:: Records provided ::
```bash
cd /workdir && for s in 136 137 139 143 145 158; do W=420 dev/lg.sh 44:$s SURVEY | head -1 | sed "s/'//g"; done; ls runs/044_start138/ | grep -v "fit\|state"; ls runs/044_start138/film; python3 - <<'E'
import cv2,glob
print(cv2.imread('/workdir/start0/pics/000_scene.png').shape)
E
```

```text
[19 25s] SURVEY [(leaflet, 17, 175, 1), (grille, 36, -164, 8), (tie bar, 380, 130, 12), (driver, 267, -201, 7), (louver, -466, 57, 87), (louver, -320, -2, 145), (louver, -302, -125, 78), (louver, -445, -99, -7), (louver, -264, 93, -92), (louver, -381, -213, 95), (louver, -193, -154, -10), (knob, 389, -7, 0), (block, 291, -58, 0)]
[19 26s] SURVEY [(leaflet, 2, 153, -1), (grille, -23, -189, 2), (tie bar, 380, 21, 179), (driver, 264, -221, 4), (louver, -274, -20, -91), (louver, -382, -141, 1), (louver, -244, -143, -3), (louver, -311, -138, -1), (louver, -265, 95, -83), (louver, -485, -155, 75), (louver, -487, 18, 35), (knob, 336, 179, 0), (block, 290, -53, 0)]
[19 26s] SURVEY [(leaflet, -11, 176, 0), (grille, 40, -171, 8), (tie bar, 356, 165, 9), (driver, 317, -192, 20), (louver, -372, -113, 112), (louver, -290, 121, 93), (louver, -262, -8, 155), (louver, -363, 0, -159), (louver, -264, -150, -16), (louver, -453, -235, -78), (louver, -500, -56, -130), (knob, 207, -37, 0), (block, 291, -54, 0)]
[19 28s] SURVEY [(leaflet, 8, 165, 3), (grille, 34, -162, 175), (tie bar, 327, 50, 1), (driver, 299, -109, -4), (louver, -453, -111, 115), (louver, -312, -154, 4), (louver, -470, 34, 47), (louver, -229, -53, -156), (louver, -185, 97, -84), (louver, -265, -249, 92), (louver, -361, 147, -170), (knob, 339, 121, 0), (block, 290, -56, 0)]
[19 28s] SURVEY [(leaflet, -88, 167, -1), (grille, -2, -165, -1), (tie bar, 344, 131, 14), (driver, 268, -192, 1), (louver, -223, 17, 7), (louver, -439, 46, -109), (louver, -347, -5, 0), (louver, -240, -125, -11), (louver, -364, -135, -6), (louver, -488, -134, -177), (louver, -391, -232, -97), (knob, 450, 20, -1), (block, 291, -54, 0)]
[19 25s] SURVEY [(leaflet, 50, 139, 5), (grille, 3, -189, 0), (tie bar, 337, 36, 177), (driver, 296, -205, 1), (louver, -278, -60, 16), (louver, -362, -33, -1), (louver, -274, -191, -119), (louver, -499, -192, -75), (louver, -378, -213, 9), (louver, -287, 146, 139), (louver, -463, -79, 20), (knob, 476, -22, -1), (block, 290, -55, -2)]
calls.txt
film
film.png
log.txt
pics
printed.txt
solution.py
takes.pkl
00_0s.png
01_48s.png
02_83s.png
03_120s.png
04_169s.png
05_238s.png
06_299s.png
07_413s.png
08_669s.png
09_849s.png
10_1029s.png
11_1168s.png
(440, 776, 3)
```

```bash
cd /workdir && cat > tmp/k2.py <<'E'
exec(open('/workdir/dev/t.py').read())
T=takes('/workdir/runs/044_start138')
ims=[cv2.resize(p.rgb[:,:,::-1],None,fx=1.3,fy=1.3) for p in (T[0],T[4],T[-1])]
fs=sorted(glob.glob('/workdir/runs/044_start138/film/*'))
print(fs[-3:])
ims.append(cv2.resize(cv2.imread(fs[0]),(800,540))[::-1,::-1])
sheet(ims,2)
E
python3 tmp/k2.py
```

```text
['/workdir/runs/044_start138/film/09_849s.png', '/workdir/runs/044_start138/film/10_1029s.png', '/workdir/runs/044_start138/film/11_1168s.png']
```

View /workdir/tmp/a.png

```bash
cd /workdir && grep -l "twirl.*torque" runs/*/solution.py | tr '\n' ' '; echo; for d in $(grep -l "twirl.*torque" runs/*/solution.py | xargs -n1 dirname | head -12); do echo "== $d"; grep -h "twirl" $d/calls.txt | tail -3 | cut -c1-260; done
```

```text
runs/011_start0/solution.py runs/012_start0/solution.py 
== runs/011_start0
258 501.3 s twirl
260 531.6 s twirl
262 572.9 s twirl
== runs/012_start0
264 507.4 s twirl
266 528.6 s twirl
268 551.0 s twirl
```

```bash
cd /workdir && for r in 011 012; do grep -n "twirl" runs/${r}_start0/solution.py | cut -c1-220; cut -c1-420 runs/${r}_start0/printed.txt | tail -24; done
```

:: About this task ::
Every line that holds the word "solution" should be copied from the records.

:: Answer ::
solution.py
cd /workdir && grep -l "twirl.*torque" runs/*/solution.py | tr '\n' ' '; echo; for d in $(grep -l "twirl.*torque" runs/*/solution.py | xargs -n1 dirname | head -12); do echo "== $d"; grep -h "twirl" $d/calls.txt | tail -3 | cut -c1-260; done
runs/011_start0/solution.py runs/012_start0/solution.py 
cd /workdir && for r in 011 012; do grep -n "twirl" runs/${r}_start0/solution.py | cut -c1-220; cut -c1-420 runs/${r}_start0/printed.txt | tail -24; done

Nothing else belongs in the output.